So, we render streamlit apps in an iFrame inside our main application with a communication bridge using post-robot. Our SDK is declared as custom components so we can use it to invoke different methods. And we need to find a sure fire way to differentiate between renders due to resizing and actual backend code re-execution so our API methods can skip such re-renders without complete memoization for every re-render.
Now the problem is that:
- Even resizing the sidebar triggers a
streamlit:render
event with no way of distinguishing between a resize or call being made from the backend.
We’ve tried:
- Looking for differences in the event object, found none.
- Checking if our event.detail.args.params keyword param (dict from the backend) is the same object reference but it’s new every time.

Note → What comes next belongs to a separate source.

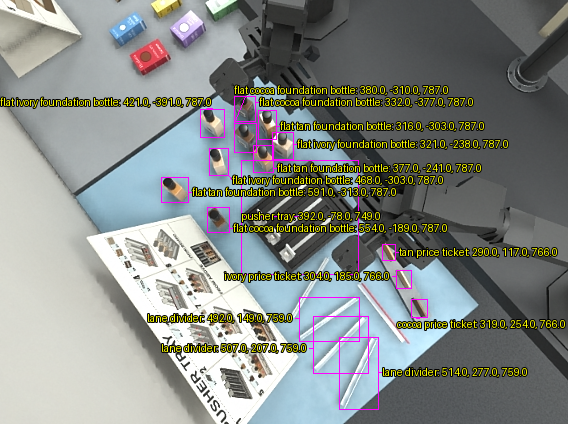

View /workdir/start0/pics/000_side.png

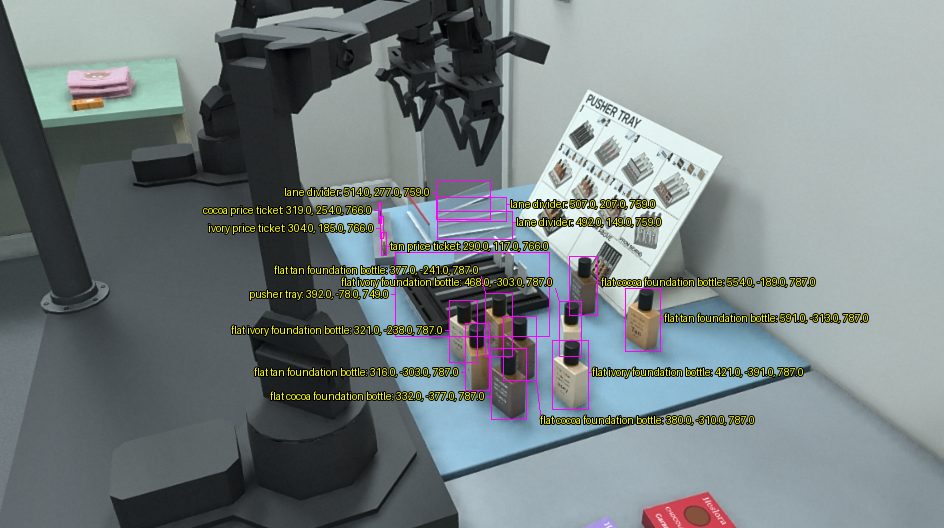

- Passing an ever changing call_id param down from python wrapper (component function) to track changes (hoping to detect a backend event vs resize) but this causes an infinite loop.
Present workaround is to:
- Do deep equality check on params+key and not re-trigger if the params+key remain the same. Meaning the developers would need to change the key/param in order to execute the same method again. Example:
if st.button("View details"):
desktop.open(OpenParams(records=Entity(**entity_dict)))
If a user presses the button multiple times, multiple tabs won’t open. But they will open if they interact with something else in between (desktop.open is un-mounted). And if we don’t do this equality check based memoization then they’ll get a new tab even upon resizing the window depending on what they interacted with before. This makes the app behaviour very non deterministic.